Trata-se, afinal, de uma medida impopular, pelo menos até fazer efeito, exatamente como aconteceu com o rodízio de veículos, de que ninguém gosta, mas sem o qual os congestionamentos seriam ainda mais insuportáveis. Nos últimos dias, inclusive, Branco passou a evitar o assunto. Procurado pela reportagem desde a manhã de segunda-feira, ele não respondeu até a tarde de quinta.

A estimativa entre especialistas é que cerca de 30% dos paulistanos deixariam o carro em casa se nossas ruas fossem pedagiadas. Roberto Scaringella, fundador da CET em 1976 e presidente do órgão em três ocasiões, sempre foi grande entusiasta do mecanismo, ao citar, por exemplo, as melhorias em transporte coletivo que poderiam ser feitas com a arrecadação. “Mas a medida tiraria votos e os executivos públicos se preocupam com isso. Por isso não consegui implantar a ideia nas minhas gestões”, admite. Um levantamento do Departamento de Pesquisa e Inteligência de Mercado da Abril Mídia com 3.458 motoristas de carro, em março, mostrou que 80% eram contrários ao pedágio.

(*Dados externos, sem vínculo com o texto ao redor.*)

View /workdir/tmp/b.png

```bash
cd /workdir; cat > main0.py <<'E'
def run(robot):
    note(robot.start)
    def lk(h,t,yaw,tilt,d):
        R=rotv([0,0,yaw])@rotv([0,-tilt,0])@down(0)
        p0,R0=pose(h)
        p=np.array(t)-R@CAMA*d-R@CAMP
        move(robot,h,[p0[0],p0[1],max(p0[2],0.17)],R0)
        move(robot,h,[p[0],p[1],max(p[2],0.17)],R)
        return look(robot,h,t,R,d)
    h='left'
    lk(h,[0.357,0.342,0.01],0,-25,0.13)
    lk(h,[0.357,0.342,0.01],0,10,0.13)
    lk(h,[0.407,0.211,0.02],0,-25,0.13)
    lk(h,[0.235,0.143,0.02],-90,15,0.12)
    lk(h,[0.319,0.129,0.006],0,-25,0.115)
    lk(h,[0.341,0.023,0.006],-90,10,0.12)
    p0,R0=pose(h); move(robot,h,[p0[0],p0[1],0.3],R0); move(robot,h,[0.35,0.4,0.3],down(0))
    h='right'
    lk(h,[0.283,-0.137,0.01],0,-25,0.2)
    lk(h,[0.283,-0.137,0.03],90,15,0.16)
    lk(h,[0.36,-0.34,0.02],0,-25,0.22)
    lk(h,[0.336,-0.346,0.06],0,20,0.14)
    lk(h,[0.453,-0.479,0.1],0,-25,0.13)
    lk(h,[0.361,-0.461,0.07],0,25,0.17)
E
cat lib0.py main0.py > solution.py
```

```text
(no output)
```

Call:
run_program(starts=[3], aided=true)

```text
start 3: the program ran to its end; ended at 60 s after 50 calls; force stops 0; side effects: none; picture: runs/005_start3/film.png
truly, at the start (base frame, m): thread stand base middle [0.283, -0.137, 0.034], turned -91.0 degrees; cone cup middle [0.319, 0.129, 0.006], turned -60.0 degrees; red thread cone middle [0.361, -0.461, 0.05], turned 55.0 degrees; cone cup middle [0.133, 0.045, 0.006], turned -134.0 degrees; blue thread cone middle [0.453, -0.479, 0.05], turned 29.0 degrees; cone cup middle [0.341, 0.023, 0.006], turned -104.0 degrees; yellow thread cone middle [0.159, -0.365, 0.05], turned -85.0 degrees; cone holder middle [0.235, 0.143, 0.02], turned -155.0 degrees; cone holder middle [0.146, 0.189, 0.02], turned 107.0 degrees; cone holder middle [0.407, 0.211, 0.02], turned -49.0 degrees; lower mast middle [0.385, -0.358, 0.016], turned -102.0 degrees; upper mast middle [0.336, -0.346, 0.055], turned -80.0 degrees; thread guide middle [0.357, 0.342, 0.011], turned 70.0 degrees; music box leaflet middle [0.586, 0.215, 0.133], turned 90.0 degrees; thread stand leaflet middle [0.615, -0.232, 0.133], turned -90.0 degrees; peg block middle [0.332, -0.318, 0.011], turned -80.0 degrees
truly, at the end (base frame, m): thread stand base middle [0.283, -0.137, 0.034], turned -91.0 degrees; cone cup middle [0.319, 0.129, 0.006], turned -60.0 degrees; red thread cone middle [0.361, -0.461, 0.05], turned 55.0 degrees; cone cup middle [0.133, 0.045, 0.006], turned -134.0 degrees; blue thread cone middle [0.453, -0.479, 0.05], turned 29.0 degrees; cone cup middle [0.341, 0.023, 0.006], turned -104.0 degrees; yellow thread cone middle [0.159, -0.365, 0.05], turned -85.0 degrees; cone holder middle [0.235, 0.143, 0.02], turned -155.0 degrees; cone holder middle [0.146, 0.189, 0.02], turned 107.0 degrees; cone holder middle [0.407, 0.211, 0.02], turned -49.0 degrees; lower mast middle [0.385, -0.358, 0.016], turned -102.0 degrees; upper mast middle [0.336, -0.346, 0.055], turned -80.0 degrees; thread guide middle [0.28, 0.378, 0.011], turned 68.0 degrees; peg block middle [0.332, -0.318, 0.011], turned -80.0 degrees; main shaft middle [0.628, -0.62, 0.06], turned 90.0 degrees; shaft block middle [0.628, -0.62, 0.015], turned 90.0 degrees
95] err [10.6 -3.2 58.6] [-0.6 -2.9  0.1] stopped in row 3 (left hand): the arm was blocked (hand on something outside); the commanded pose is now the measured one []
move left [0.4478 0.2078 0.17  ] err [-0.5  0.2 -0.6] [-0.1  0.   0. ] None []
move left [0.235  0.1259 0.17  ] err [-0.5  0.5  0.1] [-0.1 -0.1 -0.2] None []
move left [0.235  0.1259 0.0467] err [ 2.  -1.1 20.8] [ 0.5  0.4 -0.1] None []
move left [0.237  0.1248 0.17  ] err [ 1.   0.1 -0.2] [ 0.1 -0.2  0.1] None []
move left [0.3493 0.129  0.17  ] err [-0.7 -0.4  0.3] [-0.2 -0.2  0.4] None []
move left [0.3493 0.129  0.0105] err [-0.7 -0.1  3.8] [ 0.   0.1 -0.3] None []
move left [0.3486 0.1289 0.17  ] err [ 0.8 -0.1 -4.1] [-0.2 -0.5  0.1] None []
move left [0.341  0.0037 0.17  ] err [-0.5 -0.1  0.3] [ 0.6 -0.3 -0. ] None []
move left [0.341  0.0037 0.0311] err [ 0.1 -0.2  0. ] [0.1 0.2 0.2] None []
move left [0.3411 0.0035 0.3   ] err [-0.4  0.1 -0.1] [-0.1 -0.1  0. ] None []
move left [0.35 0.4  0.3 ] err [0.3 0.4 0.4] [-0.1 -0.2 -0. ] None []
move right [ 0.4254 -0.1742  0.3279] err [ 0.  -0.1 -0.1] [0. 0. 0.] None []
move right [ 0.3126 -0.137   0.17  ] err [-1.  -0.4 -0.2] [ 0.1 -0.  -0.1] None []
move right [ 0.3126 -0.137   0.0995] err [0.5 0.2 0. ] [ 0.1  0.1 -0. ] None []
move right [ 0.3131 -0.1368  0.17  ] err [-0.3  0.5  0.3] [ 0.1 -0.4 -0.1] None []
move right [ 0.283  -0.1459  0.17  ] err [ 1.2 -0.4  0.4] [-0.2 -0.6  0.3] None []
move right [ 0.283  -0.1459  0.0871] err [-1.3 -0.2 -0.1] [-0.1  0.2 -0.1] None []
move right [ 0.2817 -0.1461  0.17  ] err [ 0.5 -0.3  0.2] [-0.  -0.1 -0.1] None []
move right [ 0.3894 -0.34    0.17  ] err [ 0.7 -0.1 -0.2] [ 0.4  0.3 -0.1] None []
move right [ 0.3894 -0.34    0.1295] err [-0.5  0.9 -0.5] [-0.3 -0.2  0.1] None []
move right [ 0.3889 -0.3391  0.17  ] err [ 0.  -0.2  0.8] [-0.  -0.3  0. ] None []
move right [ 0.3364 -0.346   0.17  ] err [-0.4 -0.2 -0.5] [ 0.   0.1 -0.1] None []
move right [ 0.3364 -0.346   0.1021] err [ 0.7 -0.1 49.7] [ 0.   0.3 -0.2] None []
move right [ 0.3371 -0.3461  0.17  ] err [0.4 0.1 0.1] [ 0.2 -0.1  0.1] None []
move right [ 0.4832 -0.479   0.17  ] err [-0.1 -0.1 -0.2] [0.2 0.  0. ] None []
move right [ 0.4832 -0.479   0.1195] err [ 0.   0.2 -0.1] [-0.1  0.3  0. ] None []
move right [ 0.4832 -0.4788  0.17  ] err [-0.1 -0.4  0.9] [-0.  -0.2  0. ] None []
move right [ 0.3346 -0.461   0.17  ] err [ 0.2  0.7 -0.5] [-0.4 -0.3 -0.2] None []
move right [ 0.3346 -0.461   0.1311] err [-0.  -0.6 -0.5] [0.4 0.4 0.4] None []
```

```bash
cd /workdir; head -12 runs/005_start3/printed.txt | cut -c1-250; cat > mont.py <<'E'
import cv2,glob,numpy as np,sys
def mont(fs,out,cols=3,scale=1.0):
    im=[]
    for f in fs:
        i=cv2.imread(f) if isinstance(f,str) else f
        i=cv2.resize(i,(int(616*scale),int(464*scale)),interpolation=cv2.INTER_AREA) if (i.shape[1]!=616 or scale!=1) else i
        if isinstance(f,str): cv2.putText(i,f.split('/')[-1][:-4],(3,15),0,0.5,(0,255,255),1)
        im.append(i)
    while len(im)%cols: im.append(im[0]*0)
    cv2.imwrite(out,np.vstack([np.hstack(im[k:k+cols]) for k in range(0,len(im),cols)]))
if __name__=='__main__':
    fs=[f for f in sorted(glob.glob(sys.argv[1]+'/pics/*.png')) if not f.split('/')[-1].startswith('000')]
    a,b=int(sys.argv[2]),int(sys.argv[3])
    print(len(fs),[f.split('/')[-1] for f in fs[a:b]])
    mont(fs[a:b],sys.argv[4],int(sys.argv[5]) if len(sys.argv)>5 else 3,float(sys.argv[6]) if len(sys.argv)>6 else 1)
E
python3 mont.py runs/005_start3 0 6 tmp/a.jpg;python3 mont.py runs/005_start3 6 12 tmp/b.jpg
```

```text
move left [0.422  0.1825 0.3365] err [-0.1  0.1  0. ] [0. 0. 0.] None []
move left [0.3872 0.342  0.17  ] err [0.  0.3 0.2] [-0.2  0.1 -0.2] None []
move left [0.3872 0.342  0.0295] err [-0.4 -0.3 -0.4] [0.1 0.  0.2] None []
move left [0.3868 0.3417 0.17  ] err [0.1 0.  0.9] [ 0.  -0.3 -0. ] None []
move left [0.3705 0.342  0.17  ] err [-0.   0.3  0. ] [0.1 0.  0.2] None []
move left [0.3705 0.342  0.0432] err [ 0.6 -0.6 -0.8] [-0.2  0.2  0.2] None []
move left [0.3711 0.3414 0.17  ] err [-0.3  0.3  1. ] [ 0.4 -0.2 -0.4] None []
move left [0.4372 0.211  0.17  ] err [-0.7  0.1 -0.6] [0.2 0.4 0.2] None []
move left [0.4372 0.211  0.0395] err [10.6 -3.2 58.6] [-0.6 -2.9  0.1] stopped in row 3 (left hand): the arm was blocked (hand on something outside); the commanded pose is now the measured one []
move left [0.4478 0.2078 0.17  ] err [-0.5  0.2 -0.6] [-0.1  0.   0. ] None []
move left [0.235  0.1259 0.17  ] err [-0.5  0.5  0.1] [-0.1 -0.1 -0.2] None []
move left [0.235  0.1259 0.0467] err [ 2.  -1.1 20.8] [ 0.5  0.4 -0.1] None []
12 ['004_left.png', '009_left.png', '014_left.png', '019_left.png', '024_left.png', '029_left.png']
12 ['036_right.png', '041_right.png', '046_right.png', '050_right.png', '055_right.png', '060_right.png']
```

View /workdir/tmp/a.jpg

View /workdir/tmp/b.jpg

Isso não acontece à toa, já que não faltam tarifas a corroer nosso orçamento. “É injusto cobrar do cidadão a falha do governo, que não investiu na ampliação da malha metroviária com a devida eficiência”, diz o engenheiro e mestre em Transportes pela Escola Politécnica da Universidade de São Paulo (USP) Sergio Ejzenberg. Não se pode esquecer, porém, que o tráfego travado tem hoje esse papel nefasto sobre nosso dinheiro. Tome-se o gasto com combustível. Teste publicado por VEJA SÃO PAULO no ano passado mostrou que um motorista gastava o triplo de gasolina ao percorrer a Avenida 23 de Maio no horário de pico na comparação com o horário de fluxo livre.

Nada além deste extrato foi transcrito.